Joe Zane: I'm hesitant to say that is an exploration of the 'self' or at least of my-self. Even though I use my image a lot, it is 'image' that I am more interested in. The literal image - the thing you see - as well as image as an idea. Even this, though, is really more of a strategy then focus for me. I think what I'm really interested in is really broad questions, like what is the relationship between 'experience' and 'meaning.' If I had to describe a starting point for myself in a narrative way, it might go like this: you a see a thing, you know something about it because it's familiar... you've seen something like it before, then you learn something about the thing - or notice something about it - and the experience and meaning changes. The thing you were looking at is now different even though nothing REALLY changed. It's so simple and almost dumb really. But it’s something that I've always been totally fascinated by. It's almost like looking abstract painting.

JN: So it seems that you are interested in these concepts - the self, the image - in an almost phenomenological manner. Which I find fascinating especially considering the self-portrait plays such a large role in your work. Given what you have just said, however, this image could have been of anyone so it is as if you are offering up the image of yourself to viewers in order for them to have an experience. It is an interesting intellectual mobius strip. You are prompting these experiences using your image, which is what artists do. It just happens to be an image of the artist prompting it. Yet you are motivated purely by the image and not the fact that it is the self. Along those lines then, how did you approach the ICA Prize exhibition? Were these questions amplified due to the nature of the contest? I couldn't help but think as I wandered the galleries that all of you are investigating productions of the self in very different ways. Yet in some ways your work is very self-deprecating. I got these sense that you are also spoofing these concepts while investigating them.

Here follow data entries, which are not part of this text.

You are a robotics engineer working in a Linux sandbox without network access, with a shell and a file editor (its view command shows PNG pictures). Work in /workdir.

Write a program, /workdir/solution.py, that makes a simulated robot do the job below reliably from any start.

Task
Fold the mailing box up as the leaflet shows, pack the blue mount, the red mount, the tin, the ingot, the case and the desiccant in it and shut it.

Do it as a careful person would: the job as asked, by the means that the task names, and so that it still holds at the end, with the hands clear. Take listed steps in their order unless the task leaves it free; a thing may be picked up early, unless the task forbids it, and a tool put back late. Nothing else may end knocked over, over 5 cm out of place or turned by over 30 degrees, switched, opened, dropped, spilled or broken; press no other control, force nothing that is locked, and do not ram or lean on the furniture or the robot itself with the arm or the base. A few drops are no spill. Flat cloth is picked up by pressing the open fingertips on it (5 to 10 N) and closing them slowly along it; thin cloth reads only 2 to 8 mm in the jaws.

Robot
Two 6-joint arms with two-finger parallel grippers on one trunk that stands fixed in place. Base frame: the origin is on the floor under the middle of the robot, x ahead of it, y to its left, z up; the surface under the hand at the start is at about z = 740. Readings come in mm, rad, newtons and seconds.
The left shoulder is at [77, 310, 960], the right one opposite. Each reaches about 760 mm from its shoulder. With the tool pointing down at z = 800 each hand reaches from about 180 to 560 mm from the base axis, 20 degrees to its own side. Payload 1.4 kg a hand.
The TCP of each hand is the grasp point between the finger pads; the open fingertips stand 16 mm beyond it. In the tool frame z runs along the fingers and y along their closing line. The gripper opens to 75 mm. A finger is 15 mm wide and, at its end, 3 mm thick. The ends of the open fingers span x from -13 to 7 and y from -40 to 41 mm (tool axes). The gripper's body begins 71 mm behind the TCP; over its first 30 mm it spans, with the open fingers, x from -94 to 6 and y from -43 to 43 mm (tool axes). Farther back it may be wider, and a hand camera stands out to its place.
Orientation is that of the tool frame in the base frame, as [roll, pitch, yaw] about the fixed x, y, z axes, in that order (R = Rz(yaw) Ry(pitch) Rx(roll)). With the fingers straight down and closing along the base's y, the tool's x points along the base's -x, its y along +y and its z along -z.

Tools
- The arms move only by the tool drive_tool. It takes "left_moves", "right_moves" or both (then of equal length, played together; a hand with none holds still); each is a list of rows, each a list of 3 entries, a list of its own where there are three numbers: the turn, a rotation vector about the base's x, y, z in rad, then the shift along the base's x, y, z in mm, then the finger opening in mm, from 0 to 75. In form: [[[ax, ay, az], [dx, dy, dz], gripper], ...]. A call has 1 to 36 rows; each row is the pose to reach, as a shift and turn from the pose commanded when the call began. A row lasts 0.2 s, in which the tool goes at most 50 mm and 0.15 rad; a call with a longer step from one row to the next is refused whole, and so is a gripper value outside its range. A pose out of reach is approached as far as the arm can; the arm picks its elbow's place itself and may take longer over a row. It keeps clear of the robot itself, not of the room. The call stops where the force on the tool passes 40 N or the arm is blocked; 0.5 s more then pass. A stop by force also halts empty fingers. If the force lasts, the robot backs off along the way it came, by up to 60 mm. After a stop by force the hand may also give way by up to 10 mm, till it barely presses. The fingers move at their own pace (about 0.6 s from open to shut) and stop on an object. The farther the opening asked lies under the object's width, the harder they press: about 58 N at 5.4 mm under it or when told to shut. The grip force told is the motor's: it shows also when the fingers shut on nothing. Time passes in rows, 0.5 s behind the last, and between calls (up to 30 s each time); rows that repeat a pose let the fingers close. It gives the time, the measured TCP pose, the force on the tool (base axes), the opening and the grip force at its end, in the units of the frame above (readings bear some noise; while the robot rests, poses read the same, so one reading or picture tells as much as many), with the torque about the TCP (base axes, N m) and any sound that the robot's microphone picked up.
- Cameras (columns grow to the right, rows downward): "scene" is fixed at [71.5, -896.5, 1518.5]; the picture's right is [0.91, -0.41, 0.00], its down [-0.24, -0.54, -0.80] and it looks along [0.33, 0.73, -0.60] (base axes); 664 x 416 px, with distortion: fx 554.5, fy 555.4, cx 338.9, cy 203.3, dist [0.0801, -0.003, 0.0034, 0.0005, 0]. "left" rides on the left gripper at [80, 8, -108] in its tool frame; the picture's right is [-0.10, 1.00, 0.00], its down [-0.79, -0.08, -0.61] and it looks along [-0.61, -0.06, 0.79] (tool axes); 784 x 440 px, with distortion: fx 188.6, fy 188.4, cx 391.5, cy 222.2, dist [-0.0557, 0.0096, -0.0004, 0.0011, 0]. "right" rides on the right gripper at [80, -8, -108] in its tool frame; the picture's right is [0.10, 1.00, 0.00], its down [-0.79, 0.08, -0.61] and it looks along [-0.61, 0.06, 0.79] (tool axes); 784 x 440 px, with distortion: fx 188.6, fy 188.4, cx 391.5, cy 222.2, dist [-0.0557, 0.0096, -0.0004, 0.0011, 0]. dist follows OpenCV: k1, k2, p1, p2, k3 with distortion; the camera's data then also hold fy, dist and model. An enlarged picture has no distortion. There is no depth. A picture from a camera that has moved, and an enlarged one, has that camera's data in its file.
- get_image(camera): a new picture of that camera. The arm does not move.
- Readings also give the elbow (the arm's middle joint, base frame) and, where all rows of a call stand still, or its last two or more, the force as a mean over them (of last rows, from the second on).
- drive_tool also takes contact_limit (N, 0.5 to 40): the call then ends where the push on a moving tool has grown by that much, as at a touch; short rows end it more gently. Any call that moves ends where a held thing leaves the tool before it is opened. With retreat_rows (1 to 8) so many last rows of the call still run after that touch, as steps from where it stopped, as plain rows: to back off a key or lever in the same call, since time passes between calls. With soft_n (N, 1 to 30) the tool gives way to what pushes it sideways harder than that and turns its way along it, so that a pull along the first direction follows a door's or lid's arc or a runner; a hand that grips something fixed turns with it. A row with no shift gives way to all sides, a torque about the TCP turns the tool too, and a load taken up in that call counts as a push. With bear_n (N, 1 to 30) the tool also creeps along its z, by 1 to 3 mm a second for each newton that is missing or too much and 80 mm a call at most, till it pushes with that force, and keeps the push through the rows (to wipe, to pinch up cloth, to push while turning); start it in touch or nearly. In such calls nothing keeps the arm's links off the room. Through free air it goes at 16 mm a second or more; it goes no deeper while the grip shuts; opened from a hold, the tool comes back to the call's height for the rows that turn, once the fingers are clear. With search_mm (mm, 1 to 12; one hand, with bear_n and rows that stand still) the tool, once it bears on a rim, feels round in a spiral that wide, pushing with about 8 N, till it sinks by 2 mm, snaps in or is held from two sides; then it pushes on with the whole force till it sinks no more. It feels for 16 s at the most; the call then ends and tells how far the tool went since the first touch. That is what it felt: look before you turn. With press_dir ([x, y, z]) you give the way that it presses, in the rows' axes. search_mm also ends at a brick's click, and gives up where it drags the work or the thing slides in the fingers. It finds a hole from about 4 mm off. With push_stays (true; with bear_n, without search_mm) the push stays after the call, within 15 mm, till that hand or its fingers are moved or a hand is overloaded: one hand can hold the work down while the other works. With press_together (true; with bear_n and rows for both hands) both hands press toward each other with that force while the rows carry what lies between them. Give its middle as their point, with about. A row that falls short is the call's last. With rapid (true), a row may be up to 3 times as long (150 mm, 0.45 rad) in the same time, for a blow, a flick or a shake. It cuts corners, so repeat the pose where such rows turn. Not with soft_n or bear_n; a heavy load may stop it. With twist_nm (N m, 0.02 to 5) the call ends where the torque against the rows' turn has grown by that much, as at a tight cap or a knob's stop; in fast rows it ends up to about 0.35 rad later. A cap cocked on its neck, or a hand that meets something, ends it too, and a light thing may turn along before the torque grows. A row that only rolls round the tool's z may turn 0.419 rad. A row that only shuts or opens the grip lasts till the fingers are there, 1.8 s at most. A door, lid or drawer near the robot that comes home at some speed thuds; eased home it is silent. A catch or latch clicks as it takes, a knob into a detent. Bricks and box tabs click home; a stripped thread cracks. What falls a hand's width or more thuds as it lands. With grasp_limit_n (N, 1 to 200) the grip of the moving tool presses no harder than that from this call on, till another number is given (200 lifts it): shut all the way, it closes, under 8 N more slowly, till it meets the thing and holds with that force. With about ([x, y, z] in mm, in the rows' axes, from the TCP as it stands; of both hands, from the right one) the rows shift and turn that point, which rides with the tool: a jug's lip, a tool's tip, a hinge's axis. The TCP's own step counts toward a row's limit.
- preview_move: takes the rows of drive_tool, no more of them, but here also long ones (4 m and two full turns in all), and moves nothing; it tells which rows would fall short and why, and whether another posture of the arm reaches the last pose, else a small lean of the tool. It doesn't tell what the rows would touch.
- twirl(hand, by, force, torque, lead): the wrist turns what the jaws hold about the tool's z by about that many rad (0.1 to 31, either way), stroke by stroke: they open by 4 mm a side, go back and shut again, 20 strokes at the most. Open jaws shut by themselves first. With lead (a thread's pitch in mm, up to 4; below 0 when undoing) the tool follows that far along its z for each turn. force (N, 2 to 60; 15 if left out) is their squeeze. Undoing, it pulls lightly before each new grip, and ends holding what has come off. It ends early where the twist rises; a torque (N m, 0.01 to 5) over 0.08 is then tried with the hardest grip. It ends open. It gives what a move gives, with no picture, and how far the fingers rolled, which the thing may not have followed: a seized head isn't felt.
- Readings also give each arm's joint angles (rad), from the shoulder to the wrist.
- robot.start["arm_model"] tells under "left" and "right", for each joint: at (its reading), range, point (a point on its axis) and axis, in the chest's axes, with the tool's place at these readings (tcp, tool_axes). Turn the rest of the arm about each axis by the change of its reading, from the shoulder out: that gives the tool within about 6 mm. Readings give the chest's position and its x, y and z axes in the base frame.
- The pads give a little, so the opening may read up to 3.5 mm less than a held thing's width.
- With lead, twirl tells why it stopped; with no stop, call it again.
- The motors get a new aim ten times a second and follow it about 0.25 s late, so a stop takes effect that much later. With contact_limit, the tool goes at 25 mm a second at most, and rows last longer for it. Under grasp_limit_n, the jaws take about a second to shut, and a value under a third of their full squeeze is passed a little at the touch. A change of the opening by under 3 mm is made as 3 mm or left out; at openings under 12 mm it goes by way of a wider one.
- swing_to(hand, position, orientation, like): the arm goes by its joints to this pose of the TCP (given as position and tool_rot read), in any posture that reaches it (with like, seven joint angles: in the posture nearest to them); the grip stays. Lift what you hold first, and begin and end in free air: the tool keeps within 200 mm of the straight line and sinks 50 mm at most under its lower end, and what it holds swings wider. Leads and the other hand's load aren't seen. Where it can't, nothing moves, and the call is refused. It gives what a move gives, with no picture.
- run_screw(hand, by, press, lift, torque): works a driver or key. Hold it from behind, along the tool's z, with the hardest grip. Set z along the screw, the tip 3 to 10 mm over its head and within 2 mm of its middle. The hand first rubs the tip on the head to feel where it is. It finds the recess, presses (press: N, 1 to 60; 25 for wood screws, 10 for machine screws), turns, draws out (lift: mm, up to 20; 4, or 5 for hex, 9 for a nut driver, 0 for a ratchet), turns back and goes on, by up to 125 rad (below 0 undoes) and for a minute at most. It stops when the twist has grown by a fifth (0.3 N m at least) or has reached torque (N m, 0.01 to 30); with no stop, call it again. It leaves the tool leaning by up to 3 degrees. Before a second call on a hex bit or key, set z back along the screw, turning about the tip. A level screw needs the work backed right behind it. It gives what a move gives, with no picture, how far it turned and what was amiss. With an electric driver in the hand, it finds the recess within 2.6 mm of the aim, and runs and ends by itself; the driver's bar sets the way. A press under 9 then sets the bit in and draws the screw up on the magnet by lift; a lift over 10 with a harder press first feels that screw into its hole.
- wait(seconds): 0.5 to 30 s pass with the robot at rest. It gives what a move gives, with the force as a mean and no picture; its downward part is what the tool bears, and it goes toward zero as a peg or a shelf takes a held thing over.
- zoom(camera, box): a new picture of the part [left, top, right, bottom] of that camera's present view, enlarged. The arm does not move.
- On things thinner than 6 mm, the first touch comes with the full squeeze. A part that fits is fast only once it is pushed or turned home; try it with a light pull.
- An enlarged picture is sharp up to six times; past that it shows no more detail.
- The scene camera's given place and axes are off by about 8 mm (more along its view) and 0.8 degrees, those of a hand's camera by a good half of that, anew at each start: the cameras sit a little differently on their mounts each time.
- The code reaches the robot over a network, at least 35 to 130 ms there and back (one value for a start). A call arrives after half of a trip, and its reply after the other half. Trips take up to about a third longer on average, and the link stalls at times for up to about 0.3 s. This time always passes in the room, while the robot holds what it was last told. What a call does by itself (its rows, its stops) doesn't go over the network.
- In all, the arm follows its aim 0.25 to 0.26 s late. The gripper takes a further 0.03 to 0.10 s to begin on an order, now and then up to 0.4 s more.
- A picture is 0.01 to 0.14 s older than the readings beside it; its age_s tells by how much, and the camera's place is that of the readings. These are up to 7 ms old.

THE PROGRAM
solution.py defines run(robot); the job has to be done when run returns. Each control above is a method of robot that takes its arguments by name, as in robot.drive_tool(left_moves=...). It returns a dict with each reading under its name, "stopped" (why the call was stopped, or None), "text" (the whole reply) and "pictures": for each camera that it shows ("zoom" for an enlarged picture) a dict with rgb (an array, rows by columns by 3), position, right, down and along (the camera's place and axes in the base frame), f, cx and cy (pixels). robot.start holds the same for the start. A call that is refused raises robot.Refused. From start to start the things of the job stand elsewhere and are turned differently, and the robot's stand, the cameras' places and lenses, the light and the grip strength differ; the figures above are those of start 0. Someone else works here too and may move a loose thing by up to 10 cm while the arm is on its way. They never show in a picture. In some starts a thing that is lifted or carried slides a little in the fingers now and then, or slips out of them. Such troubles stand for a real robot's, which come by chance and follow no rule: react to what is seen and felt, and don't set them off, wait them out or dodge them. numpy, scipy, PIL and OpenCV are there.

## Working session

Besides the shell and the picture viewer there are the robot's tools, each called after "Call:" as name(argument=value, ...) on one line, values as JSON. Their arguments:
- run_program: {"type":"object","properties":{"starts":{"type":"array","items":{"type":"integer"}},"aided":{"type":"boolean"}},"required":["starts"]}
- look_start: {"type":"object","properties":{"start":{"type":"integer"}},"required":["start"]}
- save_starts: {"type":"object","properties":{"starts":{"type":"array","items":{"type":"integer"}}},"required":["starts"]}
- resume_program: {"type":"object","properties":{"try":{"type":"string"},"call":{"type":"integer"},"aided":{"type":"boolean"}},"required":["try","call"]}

JZ: While I say that I'm not really interested in the 'self' as much the image, it could not just be any person. It has to be me: me, the artist, me the maker. I think maybe the 'maker' thing is key. When I say I'm more interested in the image then the self, what I mean is that the image isn't personal. You aren't going to learn anything about me - at least nothing that I don't want you to learn. It isn't expressive or soul bearing. It is very on purpose, very made. So it's not that I'm not interested in it being me, I'm just not interested in it being ME - if that makes sense. You can think of it like, I make pictures of a character who just happens to share my name and look just like. And it's even more complicated because all of the things I put out there about this character are true. As for the phenomenological aspects, I think that is key to how the pieces function. So to get big wordy for minute, you could say that the work is a kind of ontological pursuit that operates in a phenomenological way. You could say that, it might be true depending on how good of a job I do. I said it in an easier way early when I said I'm interested in the relationship between experience and meaning. Now, as for how the ICA Prize exhibition affected the work, I think it's fair to say that everything got amped up, including the subtly and obliqueness. Part of it was the nature of the contest which I just couldn't ignore. But another more pragmatic part was that the show is up for a long time so I want there to be enough it to handle a sustained viewing and a wide array of audience. You know, a little something for everyone. As for the tone of it, it certainly is a bit self-deprecating, but that doesn't really mean I'm spoofing. Sometimes things seem logically to be contradictions or at odds, but they are true anyway. That is a big theme in my work. I think in the audio tour I said something like it's not this OR that, it's this AND that. Or you could say that it's about a relationship between this and that. But in order for the thing to be whole - the relationship - you need both parts to be equally there. So there is the relationship between me, the contest, the institution, art history, ego, humor, etc etc etc. Another contradiction that I find funny is that the more amped up or complicated the relationships got, the more straight-forward-looking the things became.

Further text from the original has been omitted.